Kemenangan yang Dijanjikan
Sejarah telah menunjukkan bahwa ketika kaum Muslimin berpegang teguh kepada Allah dan mengambil strategi yang tepat, kemenangan adalah keniscayaan. Rasulullah ﷺ bersabda setelah Perang Ahzab:
«ٱلْيَوْمَ نَغْزُوهُمْ وَلَا يَغْزُونَنَا»
"Hari ini, kita yang akan menyerang mereka, bukan mereka yang menyerang kita!" Shahih al-Bukhari (3021) & Muslim (1779).
Tiga tahun setelah Perang Ahzab, Makkah dibebaskan pada tahun 630 M/8 H. Jadi, kapan Baitul Maqdis akan dibebaskan?

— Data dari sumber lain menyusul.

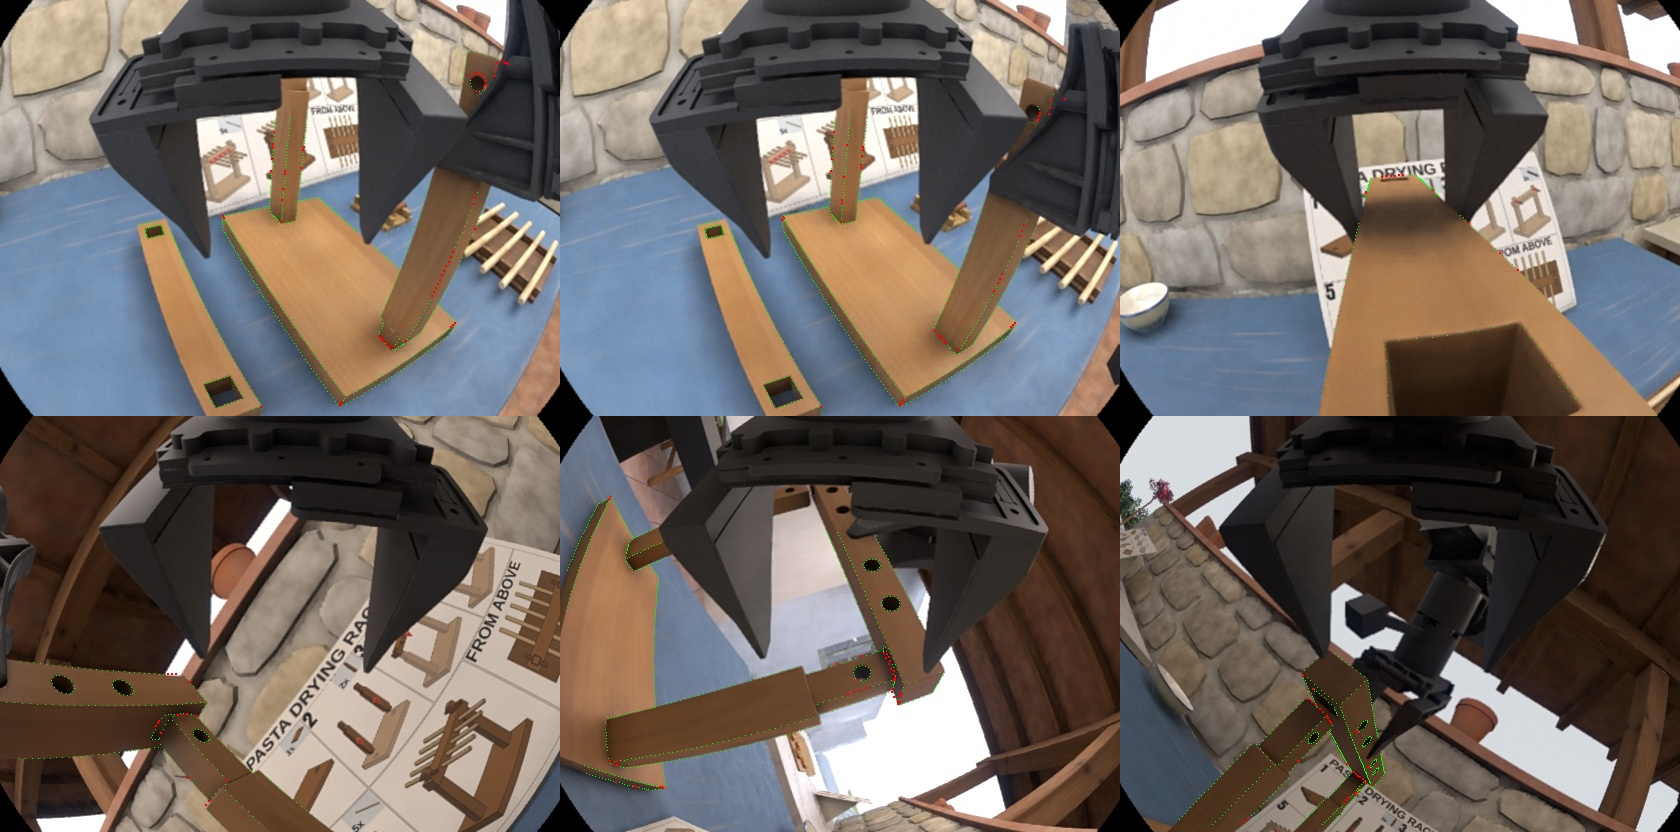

Kini, rakyat Gaza telah melakukan segala yang mereka mampu dengan terus berjuang dan bertahan. Namun, kemenangan sejati tidak hanya bergantung pada kekuatan fisik dan strategi militer, melainkan juga pada pertolongan Allah yang dijanjikan bagi orang-orang yang sabar dan istiqamah. Allah berfirman:
"Dan tidak ada yang mengetahui tentara Tuhanmu selain Dia." (QS Al-Muddatsir [74]: 31)
Mungkin kemenangan itu lebih dekat dari yang kita bayangkan, in syaa Allah.
Ya Allah, berikan kepada kami, anak-anak kami, dan orang-orang yang kami cintai, kehormatan untuk berpartisipasi dalam perjuangan pembebasan besar ini.
*Diterjemahkan dan dinarasikan ulang dari tulisan Dr. Sa’id Bakr, anggota komite Hai'ah Ulama Palestina.